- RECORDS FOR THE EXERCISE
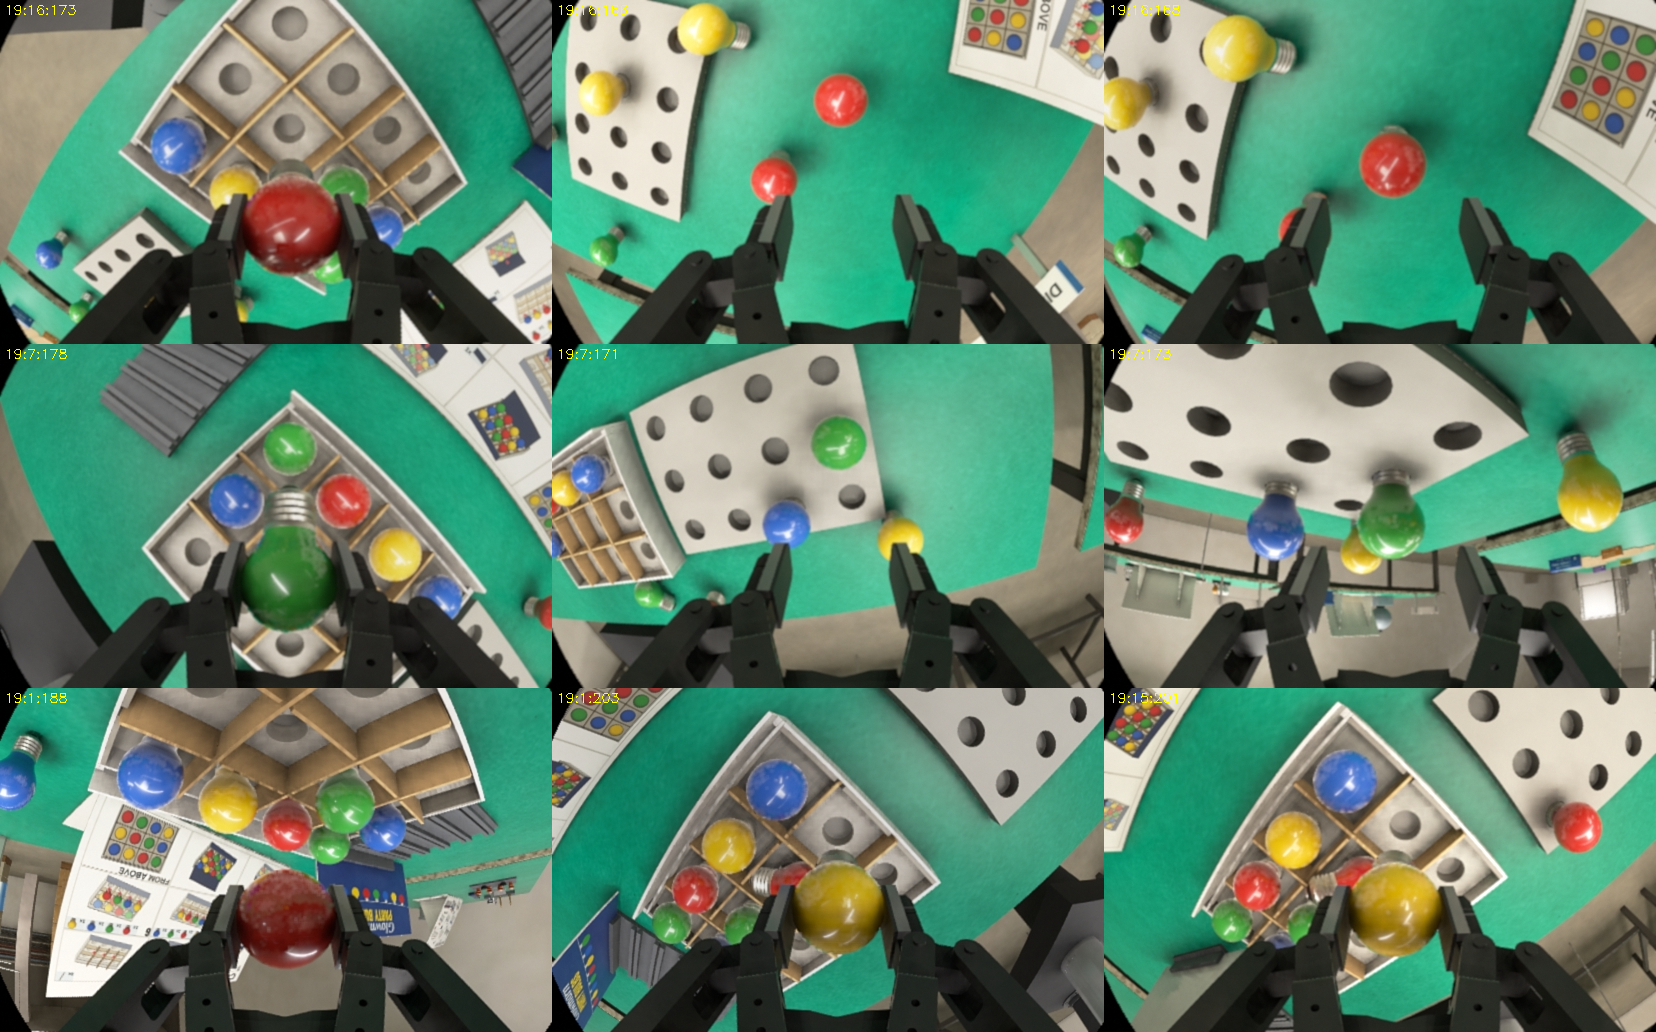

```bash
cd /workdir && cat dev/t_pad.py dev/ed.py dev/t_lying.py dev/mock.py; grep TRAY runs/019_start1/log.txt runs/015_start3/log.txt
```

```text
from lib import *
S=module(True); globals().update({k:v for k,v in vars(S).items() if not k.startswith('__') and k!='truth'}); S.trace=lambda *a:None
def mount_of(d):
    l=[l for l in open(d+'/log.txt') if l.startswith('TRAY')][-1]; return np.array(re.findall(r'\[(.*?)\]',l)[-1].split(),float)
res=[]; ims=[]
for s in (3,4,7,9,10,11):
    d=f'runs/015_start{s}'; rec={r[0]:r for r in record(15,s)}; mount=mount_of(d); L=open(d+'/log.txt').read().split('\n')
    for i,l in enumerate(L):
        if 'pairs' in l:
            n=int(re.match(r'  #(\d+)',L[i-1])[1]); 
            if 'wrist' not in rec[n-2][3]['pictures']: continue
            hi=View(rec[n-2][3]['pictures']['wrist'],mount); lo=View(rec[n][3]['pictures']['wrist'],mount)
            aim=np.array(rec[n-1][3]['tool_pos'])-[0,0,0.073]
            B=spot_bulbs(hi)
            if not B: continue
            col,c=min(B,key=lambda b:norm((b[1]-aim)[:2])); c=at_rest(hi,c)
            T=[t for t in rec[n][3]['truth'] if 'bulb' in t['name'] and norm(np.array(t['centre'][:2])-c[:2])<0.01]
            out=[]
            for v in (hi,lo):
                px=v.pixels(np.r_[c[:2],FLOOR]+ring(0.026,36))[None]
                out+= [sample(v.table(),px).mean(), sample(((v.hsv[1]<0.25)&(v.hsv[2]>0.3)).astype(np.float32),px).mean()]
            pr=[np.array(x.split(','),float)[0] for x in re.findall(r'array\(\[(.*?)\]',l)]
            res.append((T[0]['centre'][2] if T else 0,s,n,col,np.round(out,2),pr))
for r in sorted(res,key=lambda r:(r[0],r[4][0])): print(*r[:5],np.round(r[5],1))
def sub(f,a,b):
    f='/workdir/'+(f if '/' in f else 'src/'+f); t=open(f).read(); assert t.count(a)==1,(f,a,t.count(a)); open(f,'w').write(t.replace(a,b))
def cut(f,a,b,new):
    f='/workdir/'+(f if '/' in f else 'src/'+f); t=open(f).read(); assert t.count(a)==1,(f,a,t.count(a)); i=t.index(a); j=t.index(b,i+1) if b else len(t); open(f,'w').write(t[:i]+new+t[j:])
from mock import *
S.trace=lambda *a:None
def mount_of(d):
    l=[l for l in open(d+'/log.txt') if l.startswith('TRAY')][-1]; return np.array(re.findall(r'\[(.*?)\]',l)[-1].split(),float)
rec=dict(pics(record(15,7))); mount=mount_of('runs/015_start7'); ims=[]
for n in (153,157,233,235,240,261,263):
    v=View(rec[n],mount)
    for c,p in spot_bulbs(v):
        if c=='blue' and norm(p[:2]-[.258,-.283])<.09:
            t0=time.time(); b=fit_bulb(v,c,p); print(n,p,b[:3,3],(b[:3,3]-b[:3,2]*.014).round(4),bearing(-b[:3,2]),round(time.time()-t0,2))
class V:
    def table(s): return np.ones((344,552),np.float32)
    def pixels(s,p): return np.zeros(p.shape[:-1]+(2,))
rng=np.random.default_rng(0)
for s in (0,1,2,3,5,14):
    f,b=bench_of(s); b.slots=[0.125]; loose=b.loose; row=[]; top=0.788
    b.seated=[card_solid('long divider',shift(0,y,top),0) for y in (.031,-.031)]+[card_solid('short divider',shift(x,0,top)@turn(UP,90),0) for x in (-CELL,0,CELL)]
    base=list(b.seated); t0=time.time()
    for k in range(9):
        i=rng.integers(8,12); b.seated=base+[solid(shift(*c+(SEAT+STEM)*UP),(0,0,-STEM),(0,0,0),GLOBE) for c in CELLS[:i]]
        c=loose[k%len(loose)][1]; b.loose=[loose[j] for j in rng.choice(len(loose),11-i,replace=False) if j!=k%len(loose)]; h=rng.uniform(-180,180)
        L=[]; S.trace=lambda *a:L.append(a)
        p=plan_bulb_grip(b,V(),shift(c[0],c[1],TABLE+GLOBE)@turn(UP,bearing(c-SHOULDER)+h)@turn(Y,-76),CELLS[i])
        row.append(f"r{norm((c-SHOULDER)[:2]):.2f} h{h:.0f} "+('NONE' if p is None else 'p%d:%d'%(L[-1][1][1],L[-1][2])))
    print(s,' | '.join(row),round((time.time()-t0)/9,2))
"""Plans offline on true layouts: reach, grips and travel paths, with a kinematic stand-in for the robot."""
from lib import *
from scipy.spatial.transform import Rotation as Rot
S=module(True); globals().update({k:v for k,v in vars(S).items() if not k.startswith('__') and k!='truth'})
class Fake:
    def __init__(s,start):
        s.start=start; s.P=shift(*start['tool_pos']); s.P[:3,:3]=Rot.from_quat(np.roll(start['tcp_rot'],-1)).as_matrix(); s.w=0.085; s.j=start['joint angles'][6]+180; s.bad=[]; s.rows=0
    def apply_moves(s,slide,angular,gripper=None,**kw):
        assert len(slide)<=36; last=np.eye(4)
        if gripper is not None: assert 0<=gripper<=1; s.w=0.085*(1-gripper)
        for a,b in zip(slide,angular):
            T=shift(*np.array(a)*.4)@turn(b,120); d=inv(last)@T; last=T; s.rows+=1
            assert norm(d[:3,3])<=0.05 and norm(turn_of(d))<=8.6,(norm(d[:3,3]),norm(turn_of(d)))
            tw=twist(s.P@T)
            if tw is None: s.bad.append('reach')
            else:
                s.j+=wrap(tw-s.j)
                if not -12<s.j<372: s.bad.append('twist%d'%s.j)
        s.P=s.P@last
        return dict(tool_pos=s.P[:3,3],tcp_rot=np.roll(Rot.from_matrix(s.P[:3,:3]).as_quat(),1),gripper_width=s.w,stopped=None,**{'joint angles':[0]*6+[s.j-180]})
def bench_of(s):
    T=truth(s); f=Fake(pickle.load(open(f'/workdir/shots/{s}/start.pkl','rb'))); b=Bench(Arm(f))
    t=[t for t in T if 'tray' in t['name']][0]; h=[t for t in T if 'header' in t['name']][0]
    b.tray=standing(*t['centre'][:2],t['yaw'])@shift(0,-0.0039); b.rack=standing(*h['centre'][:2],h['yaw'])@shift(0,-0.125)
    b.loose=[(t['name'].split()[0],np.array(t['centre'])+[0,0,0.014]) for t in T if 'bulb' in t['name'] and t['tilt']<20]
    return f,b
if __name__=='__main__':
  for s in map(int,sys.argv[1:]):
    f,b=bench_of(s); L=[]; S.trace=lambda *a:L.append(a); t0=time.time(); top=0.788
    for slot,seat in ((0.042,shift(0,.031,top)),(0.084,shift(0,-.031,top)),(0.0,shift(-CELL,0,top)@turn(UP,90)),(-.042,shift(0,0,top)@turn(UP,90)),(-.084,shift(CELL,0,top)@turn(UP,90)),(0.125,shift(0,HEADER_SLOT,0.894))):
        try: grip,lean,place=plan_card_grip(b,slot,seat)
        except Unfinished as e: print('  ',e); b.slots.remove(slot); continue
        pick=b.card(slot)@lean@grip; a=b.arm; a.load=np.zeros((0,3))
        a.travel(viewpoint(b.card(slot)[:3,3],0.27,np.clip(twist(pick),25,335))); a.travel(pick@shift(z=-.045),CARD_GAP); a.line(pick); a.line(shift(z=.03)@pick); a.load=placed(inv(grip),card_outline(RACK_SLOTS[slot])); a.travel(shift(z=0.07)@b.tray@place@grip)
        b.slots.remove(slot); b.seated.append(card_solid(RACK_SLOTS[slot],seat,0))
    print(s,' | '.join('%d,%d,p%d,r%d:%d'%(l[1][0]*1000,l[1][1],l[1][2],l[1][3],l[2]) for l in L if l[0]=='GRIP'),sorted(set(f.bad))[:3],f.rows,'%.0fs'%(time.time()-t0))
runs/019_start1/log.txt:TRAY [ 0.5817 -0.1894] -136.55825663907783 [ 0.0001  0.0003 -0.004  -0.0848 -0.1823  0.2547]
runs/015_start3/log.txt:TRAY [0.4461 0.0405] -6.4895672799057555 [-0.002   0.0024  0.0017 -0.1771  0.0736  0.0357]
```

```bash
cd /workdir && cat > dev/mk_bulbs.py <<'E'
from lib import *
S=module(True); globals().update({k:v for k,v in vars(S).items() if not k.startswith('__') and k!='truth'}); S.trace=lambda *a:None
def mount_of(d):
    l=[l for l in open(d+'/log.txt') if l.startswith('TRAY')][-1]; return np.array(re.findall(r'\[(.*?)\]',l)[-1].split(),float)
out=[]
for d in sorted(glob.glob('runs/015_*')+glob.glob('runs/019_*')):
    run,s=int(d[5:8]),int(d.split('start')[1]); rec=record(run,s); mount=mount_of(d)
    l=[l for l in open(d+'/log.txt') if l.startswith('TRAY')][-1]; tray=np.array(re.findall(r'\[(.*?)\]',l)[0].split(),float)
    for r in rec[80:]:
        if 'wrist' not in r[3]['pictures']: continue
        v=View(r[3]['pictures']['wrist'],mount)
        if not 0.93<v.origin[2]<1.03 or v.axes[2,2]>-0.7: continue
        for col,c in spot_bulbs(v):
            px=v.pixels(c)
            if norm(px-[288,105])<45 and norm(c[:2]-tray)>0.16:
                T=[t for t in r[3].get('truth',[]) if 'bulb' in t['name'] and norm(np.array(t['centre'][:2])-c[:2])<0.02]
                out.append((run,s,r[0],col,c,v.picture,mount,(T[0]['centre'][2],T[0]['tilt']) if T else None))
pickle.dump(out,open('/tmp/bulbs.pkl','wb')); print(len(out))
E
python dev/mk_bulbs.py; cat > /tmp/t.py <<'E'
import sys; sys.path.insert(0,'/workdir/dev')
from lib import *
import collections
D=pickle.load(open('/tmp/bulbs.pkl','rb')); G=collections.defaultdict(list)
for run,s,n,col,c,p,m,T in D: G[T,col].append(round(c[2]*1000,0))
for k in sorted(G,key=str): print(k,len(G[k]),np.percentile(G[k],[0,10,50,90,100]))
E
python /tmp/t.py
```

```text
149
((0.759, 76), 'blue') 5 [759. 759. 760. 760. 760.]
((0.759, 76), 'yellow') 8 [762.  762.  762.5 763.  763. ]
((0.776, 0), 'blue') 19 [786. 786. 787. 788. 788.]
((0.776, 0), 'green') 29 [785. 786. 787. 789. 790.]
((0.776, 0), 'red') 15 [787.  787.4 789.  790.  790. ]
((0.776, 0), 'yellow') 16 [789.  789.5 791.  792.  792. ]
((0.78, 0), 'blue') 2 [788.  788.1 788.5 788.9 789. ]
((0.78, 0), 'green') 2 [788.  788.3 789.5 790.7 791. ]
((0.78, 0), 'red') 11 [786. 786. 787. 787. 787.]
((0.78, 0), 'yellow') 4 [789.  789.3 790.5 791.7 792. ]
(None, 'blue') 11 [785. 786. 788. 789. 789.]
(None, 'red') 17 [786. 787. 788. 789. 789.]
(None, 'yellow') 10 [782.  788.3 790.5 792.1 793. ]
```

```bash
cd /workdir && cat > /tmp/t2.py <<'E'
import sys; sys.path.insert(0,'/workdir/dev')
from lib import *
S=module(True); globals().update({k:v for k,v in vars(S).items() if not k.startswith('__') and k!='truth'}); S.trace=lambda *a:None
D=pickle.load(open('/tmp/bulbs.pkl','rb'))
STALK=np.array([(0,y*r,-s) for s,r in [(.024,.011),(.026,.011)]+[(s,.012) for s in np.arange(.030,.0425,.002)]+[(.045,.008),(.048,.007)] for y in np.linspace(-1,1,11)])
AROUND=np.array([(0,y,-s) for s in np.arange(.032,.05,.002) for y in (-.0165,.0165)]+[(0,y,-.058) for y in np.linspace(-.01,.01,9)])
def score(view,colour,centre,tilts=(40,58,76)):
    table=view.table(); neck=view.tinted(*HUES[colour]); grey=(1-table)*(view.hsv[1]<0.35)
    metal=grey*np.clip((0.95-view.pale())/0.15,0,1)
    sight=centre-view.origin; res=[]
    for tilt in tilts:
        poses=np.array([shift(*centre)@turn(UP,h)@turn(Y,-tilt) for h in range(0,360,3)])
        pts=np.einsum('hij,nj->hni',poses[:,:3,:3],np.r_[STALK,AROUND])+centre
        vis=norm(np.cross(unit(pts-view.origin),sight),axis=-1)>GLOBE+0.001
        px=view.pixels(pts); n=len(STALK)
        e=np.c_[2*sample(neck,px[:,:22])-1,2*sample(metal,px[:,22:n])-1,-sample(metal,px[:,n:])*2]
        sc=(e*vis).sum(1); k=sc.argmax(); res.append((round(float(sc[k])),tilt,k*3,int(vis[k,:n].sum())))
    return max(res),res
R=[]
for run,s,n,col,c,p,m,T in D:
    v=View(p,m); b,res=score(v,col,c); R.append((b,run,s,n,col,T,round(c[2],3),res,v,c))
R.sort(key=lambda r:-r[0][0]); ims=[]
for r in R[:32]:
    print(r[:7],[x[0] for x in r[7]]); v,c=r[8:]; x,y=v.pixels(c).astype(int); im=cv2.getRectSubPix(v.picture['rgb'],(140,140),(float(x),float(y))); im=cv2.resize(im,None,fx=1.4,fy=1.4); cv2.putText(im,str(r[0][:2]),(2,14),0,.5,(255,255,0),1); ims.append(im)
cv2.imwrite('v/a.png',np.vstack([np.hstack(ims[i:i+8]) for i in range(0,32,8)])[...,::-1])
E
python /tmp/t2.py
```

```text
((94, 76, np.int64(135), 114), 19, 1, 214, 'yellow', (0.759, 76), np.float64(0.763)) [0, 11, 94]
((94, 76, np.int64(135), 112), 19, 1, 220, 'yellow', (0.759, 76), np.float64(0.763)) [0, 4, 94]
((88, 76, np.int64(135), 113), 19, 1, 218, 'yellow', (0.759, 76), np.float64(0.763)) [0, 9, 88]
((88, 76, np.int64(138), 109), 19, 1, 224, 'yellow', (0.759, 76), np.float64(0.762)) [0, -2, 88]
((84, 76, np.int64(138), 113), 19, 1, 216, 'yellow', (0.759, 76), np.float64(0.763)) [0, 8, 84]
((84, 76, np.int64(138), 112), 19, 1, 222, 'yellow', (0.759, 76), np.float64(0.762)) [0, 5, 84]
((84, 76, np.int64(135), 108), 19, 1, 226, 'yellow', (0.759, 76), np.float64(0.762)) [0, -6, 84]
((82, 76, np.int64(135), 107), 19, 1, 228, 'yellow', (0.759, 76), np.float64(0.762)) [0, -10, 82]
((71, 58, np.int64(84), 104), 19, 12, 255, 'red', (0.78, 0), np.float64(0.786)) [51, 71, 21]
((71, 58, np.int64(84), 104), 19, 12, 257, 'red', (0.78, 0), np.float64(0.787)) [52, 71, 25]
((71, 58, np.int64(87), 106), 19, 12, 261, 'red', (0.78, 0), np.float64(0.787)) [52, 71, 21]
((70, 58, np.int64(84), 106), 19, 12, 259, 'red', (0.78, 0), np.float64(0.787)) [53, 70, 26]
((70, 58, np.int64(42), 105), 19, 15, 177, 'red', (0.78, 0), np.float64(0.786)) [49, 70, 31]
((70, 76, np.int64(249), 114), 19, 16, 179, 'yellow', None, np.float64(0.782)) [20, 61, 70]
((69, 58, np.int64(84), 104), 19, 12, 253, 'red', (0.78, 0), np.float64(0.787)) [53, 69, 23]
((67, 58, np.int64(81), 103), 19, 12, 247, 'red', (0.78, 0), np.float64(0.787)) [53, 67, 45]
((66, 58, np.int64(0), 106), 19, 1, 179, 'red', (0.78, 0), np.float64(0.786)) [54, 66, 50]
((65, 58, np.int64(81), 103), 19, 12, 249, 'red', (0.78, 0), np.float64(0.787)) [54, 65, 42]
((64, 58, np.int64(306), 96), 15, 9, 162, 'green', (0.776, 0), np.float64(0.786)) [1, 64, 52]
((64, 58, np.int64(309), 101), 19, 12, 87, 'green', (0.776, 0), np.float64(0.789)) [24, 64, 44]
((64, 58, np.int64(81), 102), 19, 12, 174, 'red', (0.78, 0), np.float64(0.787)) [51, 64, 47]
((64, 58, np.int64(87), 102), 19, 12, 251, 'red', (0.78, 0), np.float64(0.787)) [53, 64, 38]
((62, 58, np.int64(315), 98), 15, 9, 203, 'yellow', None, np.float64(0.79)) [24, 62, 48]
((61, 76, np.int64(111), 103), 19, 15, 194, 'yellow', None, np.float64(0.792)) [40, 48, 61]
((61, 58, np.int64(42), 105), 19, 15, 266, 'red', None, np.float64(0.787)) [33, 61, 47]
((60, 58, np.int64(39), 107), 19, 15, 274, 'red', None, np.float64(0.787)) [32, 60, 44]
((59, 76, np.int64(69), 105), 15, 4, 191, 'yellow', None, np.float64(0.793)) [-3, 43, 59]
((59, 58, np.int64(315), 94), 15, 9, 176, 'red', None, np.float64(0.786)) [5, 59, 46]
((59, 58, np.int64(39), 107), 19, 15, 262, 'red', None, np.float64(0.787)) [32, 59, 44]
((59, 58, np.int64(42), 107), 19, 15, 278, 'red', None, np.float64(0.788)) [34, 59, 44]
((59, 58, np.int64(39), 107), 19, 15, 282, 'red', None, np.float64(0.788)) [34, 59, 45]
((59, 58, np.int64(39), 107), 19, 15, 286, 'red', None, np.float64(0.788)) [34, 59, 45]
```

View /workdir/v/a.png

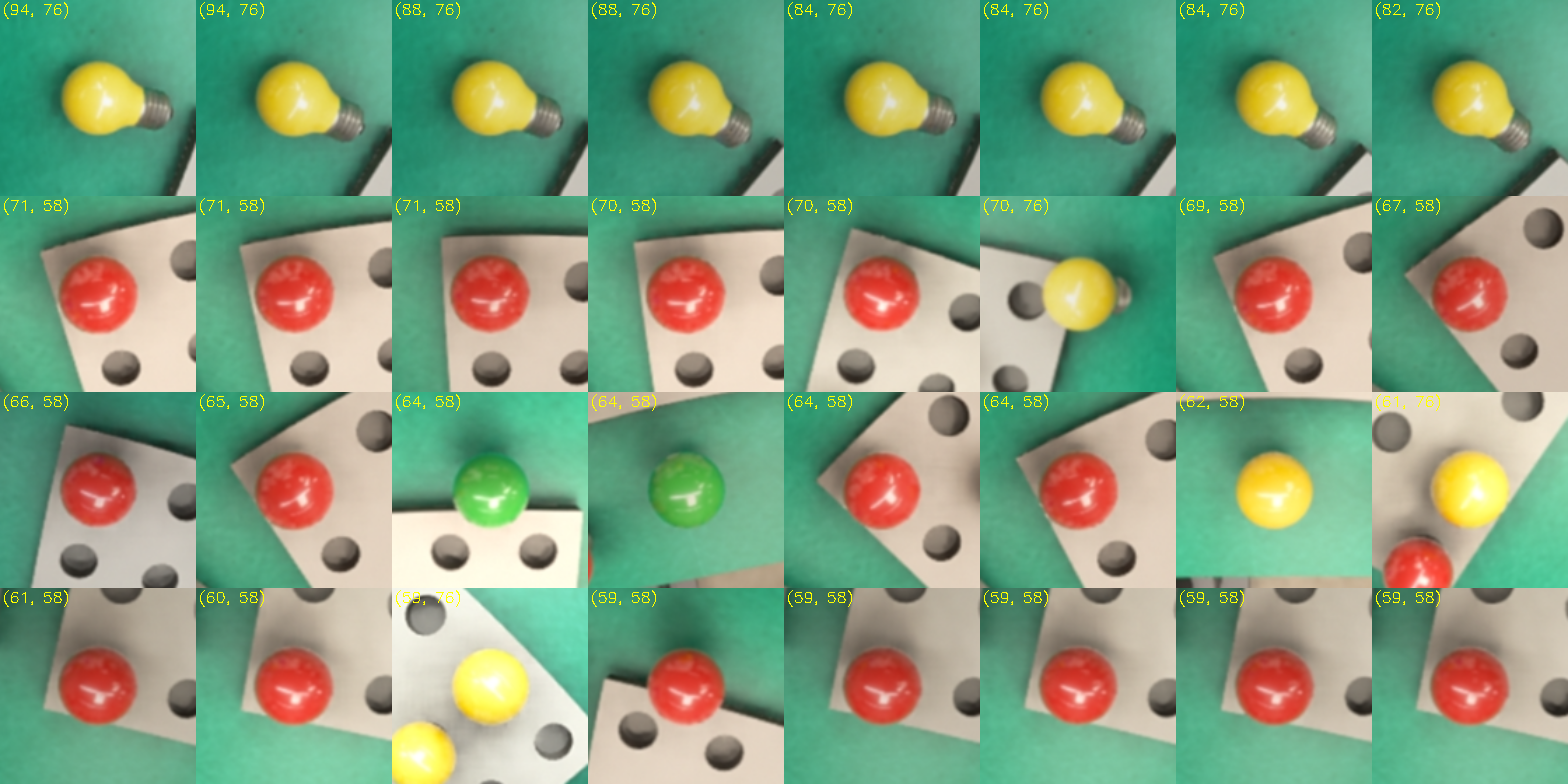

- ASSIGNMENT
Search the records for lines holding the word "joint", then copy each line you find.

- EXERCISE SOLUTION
        s.start=start; s.P=shift(*start['tool_pos']); s.P[:3,:3]=Rot.from_quat(np.roll(start['tcp_rot'],-1)).as_matrix(); s.w=0.085; s.j=start['joint angles'][6]+180; s.bad=[]; s.rows=0
        return dict(tool_pos=s.P[:3,3],tcp_rot=np.roll(Rot.from_matrix(s.P[:3,:3]).as_quat(),1),gripper_width=s.w,stopped=None,**{'joint angles':[0]*6+[s.j-180]})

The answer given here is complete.